Had her husband not walked, Brink-Fecteau says she probably wouldn't have
sought help. But two months after he left, her sanity was slipping. She
called Avey one Friday night. The caseworker and her husband picked up the
family and took them home.

"She was crying out for help," recalled Avey, a devout Christian whose own
troubled past was similar to her young charge's. " 'Dear God, please show
me the doors.' "

Avey helped Brink-Fecteau get into the Courage House in Auburn with
Salvation Army paying part of her rent. While the thrice-weekly Narcotics
Anonymous meetings are secular, she found an additional Christian support
group at Sunrise Church.

Every Sunday, Avey and her husband take Brink-Fecteau to their church in
Grass Valley. On tougher days, she's loathe to go, though she perks up in
church and at the gathering that follows back at the Avey home.

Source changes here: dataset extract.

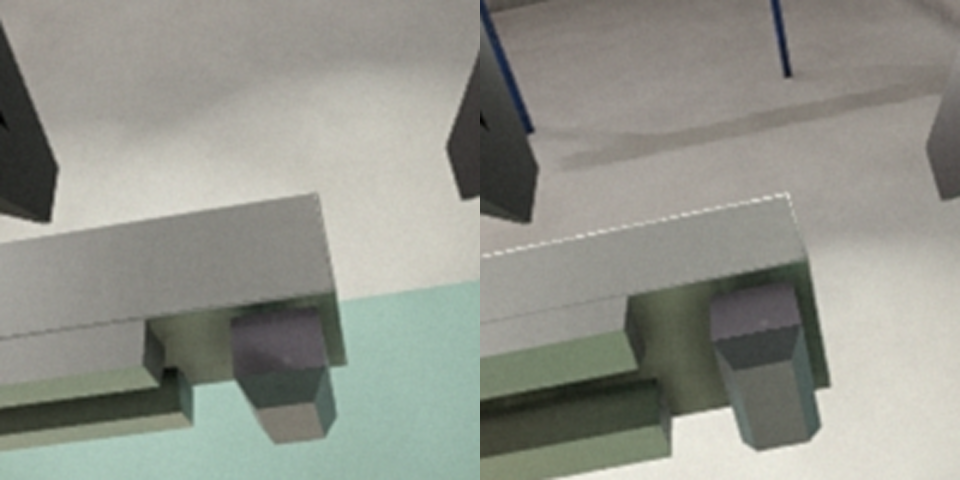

She believed in God after her motel-room appeal, but avoided church until
she went clean. "I didn't want to disrespect Him," she said.

Brink-Fecteau spent her first sober month numb. Now, she's coming to terms
with the chaos and neglect that drove her life. Her face breaks out. She
sometimes rocks uncontrollably.

She managed the first part of her 12-step program, giving up control to a
"higher power." But she is stalled on the fourth step, which calls for
self-evaluation. Some memories are unspeakable.

"That's where my faith has to kick in, knowing that God is greater than me.
I know I can't do it alone," she said.

Brink-Fecteau calls Avey her "angel." Her mentor, in turn, never lets up,
alternating blunt, tough-love reproaches with hugs and comforting
Scriptures. Avey helped the recovering addict make a "God box" for her
prayers, a carton sealed so its contents are known only to Brink-Fecteau
and her higher power.

In Avey's prayers, the two women will open the box some day, perhaps when
Brink-Fecteau is 10 years sober and counseling other needy women. "We're
hoping there's going to be a happy ending to this," Avey said.

"It's what I dream," Brink-Fecteau replied.